身近な例 水の凝固や気化 鉄やニッケルの強磁性転移
超伝導の場合 第I種超伝導体の磁場中超伝導転移
第II種超伝導体でスピン偏極と超伝導が競合する場合(パウリ効果)
ゼロ磁場での超伝導転移
第II種超伝導体のほとんどの場合の磁場中超伝導転移

超伝導一次相転移の起源

 磁場中における超伝導相転移は多くの場合二次相転移です。しかし、幾つかの例外があることはすでに知られています。一つ目は、「第I種超伝導体」と呼ばれる超伝導体の場合です。第I種超伝導体には多くの純粋金属の超伝導体(例えばアルミニウム、鉛など)が属します。しかし、Sr2RuO4に関しては、これが第I種超伝導体ではなく第II種超伝導体であることはほぼ確実に証明されています。もう一つは、伝導電子のスピン偏極(ゼーマン効果)と超伝導が競合する場合です。このスピン偏極による超伝導の破壊メカニズムを「パウリ効果」と呼ぶことがあります。パウリ効果は超伝導状態において磁場によってスピンが偏極される度合(スピン磁化率と呼ばれます)と通常金属状態におけるスピン磁化率が異なる場合に生じ得ますが、Sr2RuO4の場合はこの二つが等しいことが実験的に示されています。従って、Sr2RuO4ではパウリ効果も起こらないと考えられます。

スピン三重項超伝導の実証に向けて

 もしもSr2RuO4がスピン一重項超伝導であると仮定すれば、本研究の結果のみは説明可能です。しかしながら、この仮定はこれまでに報告されている多くの研究結果と矛盾することになります。特に、直接的にスピン三重項性を観測した核磁気共鳴の実験では、現時点で知られている様々なエラーの可能性がないことも十分に考慮されています。従って、今のところSr2RuO4がスピン一重項超伝導である可能性は低いと考えられます。
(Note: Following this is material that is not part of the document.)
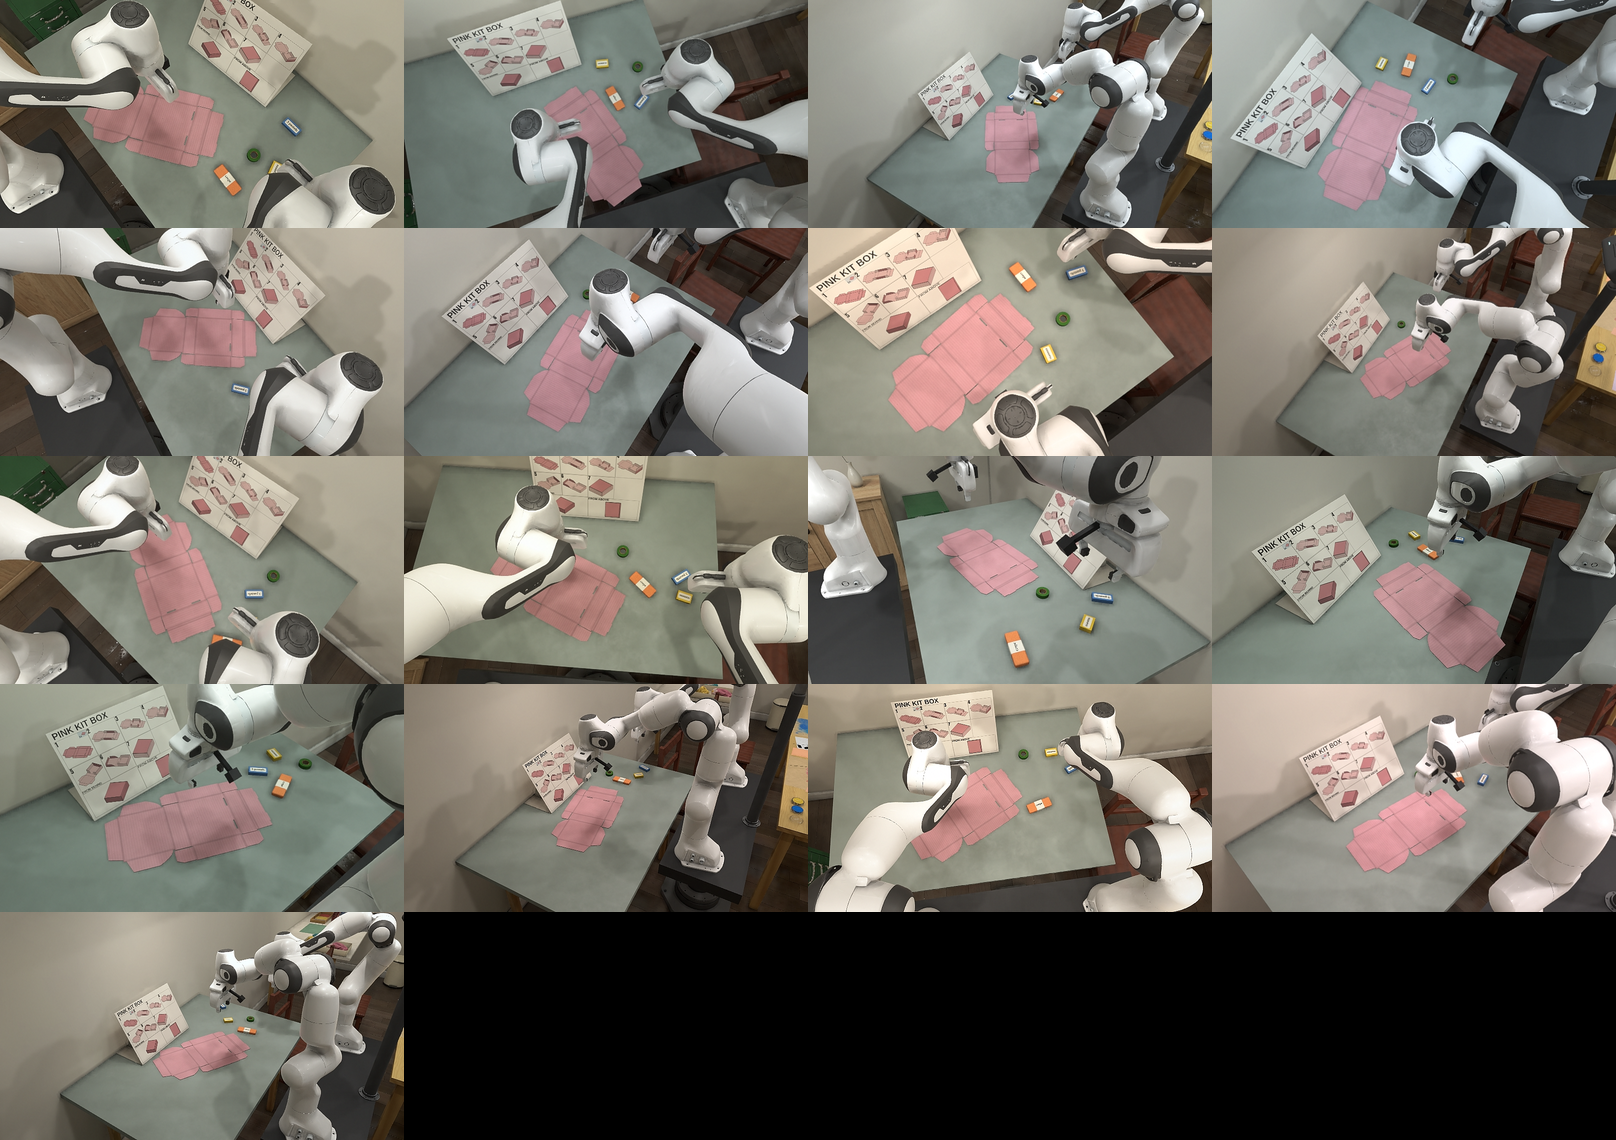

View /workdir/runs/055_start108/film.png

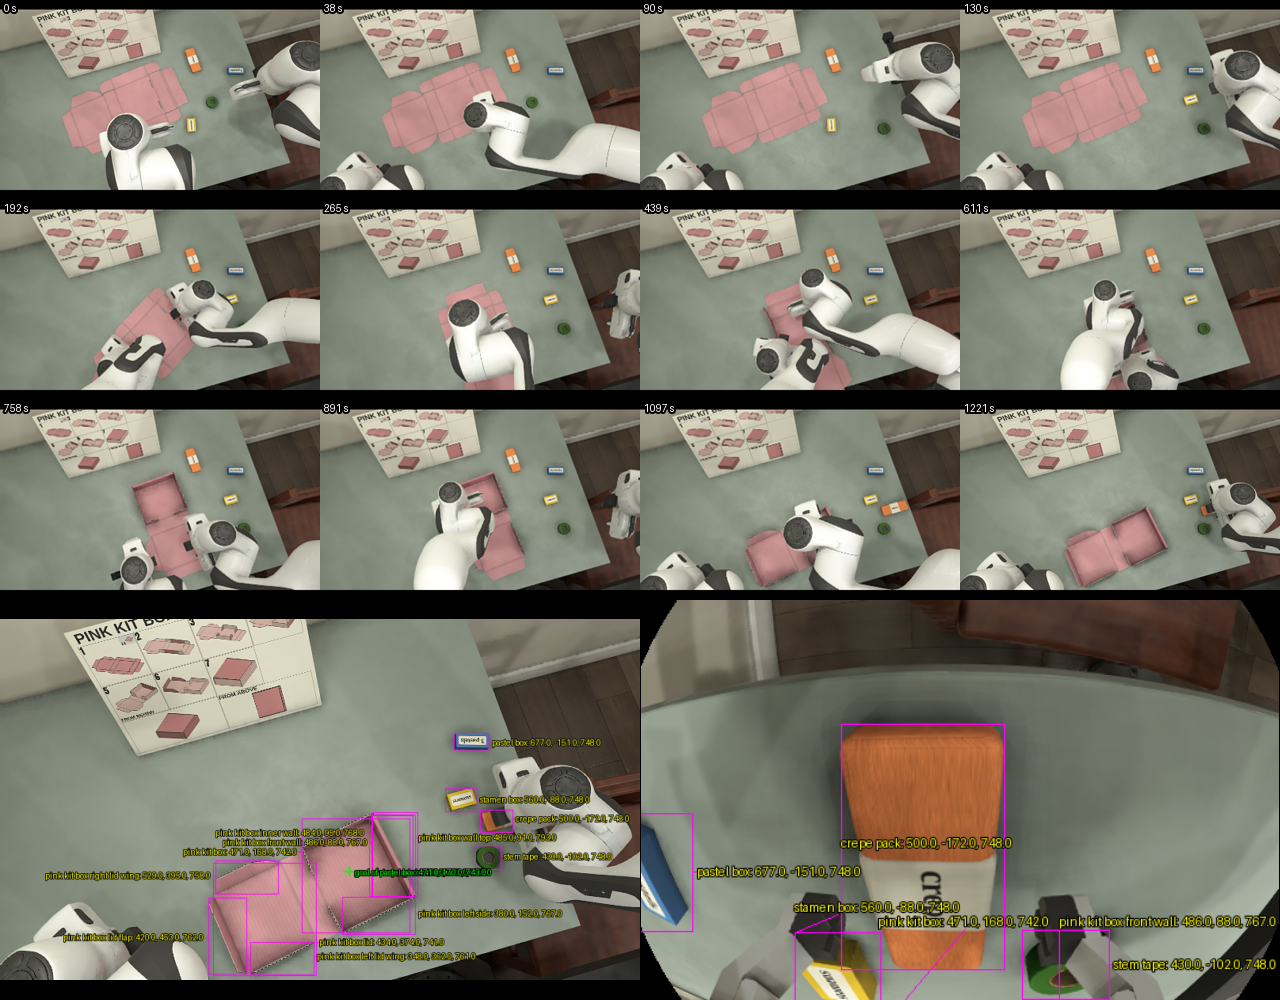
ただし、「これまでの報告に反してSr2RuO4がスピン一重項超伝導体である」という可能性が100パーセント無いとは言い切れません。仮に、もしスピン三重項超伝導というこれまでの解釈が間違っているのであれば、それは超伝導の基礎研究の方法論を根底から見直す必要があるということを意味しています。即ち、より重大な問題が提起されることになります。これからの研究は、この可能性も当然考慮に入れたうえで進めていく必要があります。

エントロピー

 エントロピーとは「乱雑さ」を表す量で、物質の状態を支配する基本的な量です。例えば、水では水分子が乱雑に動いているのに対し、氷では水分子が整然と並びます。従って、水よりも氷の方がエントロピーは低いということができます。また、超伝導状態では伝導電子がクーパー対を組んで一種の秩序状態を形成しているため、通常金属よりもエントロピーは低くなります。

潜熱

 ある物質が一次相転移を起こすと、熱が吸収されたり、放出されたりします。この熱を潜熱と言います。例えば、水が沸騰する際に周囲から奪う気化熱はこの潜熱の典型例です。なお、潜熱はエントロピーと密接に関わっています。実際、一次相転移に伴う潜熱は、エントロピーの変化と相転移を起こす温度の掛け算で表せます。

過冷却・過熱

 例えば、条件を選べば、大気圧の下でも0度以下まで水を液体のままで冷やすことができます。このように、本来相転移が起こるはずの条件になっているのにもかかわらず相転移が引き起こされずにいることを、過冷却または過熱と呼びます。これらは一次相転移でのみ起こりうる現象です。